It is to be noted that the time from leading edge detection by the skew detection sensors SE1 and SE2 to when they stop, may be set to a suitable value obtained by experiments.

The leading edge of the sheet P reaches the registration roller 103 at time t3 which is before the stop time t4 of the loop forming roller pair 102A and during time t3-t4, a loop is formed on the sheet P on the upstream side of the registration roller 103.

The leading edge of the sheet P abuts the nip of the registration roller 103 and stops and by the loop being formed, parallelism with respect to the direction X of the leading edge is further increased, and skew correction can be done with high accuracy.

While the skew correction described above is being performed, the sheet P is conveyed by the conveyance roller 101 upstream of the loop forming roller 102.

This conveyance will be described with reference to FIG. 3. The conveyance distance by the loop forming roller pair 102A and 102B disposed at both sides so as to sandwich the center line CL in the direction that orthogonally crosses the conveyance direction are not equal to each other due to independent control of the loop forming roller pair 102A and 102B. That is, in skew correction using conveyance speed control, due to the difference in conveyance speed, and in skew correction using stop timing control, due to the difference in stop timing, the conveyance distance by the loop forming roller pair 102A and the conveyance distance by the loop forming roller pair 102B are different.

Meanwhile, the conveyance roller pair 101A and 101B constituting the conveyance roller 101 conveys the sheet P by the same conveyance distance as each other.

Due to this difference in the conveyance distance of the loop forming roller 102 and the conveyance distance of the conveyance roller 101, tension bias in the direction perpendicular to the sheet conveyance direction is generated on the sheet P.

Due to this tension bias, skew correction sometimes does not function sufficiently.

In addition, problems occur such as generation of creases on the sheet and the like.

The present embodiment solves these problems by sliding the conveyance roller 101 in the rotation axis direction.

That is, when the tension bias is generated, the force generated by this tension operates and the conveyance roller pair 101A and 101B constituting the conveyance roller 101 slides in the axial direction, or in other words, in the X direction.

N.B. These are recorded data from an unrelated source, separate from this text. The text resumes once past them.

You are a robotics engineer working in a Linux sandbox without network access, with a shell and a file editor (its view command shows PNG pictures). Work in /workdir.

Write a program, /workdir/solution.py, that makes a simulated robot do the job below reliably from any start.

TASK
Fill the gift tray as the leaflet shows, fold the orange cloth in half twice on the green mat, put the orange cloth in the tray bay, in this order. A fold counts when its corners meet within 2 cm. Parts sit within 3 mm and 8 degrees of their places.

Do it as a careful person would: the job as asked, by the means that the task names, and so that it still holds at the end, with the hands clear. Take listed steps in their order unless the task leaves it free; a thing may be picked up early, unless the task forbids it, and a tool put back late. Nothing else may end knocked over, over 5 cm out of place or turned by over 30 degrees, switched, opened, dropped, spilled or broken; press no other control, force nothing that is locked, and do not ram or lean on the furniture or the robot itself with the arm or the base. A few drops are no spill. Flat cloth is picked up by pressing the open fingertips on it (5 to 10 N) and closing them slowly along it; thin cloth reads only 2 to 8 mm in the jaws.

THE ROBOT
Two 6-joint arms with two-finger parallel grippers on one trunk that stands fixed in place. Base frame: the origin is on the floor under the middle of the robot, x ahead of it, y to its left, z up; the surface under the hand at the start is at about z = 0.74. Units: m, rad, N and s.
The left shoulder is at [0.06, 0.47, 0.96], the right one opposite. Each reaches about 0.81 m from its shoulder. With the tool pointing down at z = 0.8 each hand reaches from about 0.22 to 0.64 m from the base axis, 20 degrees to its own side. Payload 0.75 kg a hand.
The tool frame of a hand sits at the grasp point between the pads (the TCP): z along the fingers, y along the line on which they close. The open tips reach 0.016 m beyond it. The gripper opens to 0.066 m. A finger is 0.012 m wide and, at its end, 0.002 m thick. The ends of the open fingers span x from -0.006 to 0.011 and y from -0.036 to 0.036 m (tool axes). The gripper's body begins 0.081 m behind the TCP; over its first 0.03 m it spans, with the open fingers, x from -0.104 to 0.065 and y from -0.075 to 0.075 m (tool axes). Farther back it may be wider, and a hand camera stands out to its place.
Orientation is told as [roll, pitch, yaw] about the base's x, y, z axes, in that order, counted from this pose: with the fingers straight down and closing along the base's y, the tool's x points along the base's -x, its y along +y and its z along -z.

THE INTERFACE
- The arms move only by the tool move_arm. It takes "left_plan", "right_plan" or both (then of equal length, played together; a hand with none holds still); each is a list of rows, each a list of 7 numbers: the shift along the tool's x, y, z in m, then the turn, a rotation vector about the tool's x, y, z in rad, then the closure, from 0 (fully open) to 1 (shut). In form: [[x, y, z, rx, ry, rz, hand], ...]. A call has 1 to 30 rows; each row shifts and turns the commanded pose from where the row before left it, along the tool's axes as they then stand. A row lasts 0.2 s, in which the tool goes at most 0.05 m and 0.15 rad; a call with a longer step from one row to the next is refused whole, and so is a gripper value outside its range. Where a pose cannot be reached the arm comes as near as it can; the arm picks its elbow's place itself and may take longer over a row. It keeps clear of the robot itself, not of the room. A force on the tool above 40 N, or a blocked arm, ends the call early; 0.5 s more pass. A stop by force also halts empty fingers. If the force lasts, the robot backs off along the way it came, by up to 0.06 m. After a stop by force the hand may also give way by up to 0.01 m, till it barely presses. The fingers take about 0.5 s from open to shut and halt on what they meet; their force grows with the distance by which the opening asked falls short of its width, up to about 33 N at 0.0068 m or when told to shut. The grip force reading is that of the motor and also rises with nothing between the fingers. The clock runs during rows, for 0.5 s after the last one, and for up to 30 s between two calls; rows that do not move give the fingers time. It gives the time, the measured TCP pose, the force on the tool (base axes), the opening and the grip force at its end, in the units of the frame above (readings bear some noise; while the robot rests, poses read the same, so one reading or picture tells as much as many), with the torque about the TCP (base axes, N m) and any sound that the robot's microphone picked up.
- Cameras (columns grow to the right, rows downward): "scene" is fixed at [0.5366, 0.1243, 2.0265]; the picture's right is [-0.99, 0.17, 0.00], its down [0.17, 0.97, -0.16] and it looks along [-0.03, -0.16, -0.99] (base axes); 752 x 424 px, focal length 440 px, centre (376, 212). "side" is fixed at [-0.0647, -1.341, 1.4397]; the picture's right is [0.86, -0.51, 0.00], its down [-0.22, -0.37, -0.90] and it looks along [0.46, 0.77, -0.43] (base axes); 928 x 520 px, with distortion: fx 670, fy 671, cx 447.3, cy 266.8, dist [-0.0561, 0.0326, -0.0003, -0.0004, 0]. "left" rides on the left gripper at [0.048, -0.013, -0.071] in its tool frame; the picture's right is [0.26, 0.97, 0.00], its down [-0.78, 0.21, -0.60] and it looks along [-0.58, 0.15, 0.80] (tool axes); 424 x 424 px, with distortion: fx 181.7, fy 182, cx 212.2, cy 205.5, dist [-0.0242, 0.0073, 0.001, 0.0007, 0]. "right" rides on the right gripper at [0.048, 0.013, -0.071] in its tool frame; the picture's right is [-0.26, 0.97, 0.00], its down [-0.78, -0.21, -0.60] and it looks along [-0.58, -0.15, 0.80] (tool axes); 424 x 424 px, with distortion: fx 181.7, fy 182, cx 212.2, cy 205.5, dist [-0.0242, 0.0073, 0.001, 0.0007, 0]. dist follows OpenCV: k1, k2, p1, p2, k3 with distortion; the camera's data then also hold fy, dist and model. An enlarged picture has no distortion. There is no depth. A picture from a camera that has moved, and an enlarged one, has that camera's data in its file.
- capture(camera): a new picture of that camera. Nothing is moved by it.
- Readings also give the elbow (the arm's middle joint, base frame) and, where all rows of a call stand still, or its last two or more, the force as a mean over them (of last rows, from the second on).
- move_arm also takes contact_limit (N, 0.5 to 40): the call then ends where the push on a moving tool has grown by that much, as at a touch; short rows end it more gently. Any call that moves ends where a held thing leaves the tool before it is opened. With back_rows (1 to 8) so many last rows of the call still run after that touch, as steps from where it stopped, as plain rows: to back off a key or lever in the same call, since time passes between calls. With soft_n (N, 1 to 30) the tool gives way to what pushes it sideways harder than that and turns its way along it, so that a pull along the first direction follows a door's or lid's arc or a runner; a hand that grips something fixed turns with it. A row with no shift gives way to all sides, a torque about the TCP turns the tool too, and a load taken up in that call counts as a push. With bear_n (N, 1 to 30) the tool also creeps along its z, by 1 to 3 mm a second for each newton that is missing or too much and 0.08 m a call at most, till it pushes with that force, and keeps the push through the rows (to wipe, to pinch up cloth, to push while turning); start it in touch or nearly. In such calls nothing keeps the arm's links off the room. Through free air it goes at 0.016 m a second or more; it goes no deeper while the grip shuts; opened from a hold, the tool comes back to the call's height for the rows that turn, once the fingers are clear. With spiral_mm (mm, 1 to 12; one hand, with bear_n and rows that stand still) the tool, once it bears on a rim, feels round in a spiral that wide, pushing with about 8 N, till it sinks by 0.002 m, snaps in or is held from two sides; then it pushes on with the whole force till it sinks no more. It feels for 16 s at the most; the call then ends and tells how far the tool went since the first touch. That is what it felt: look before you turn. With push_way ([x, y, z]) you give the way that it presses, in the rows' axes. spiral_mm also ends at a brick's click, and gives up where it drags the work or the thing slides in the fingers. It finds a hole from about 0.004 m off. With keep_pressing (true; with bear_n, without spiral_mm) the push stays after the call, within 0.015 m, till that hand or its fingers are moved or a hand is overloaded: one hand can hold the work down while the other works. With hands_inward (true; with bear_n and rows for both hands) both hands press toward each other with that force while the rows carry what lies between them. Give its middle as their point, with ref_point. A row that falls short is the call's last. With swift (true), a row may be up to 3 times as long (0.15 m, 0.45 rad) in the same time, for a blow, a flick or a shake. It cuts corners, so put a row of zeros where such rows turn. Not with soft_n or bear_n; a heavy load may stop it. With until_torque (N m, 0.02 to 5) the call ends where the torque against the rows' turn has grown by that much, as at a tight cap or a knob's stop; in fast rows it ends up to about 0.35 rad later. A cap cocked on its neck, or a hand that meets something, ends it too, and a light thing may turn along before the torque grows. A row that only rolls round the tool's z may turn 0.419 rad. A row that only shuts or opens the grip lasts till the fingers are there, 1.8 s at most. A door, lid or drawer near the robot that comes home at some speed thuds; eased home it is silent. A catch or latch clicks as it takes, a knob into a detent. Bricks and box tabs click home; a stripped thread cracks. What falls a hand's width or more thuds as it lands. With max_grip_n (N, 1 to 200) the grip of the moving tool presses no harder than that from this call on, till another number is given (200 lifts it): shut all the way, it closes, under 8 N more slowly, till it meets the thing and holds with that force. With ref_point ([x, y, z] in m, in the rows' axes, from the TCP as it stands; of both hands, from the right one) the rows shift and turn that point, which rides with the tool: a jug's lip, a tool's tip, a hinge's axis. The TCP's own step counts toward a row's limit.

Due to this axial direction slide, the tension bias is relaxed and the correction function can be sufficiently carried out and the skew is corrected.

As shown in FIG. 6(a), the conveyance roller 101 is constituted of a drive roller 1011 and a slave roller 1012, but the drive roller 1011 is fitted to the shaft 1013 that was “D” cut and is slid in the axial direction, and the drive force of the shaft 1013 is transmitted to the drive roller 1011.

In this manner, the conveyance roller arranged upstream of the loop forming roller 102 is provided with a mechanism which slides in the axial direction, and the conveyance roller includes not only the conveyance roller 101, but also the upstream side conveyance roller.

That is, the conveyance roller that nips the sheet at the same time with the loop forming roller 102 has a mechanism which slides in the axial direction, and in the example of FIG. 1, this mechanism is provided in the conveyance rollers 23 and 24 in the conveyance section between the sheet storage section 20 and the conveyance section 100, and in the conveyance section 26a near the conveyance section 100 of the re-feeding section 26.

In FIG. 1, the conveyance rollers 23 and 24 in the conveyance section between the sheet storage section 20 and the conveyance section 100, and the conveyance roller 26a in the re-feeding section 26 are provided with a mechanism that slides in the axial direction.

It is to be noted that a returning member that slides the conveyance roller 101 in the rotation direction and then returns it to the reference position is preferably provided.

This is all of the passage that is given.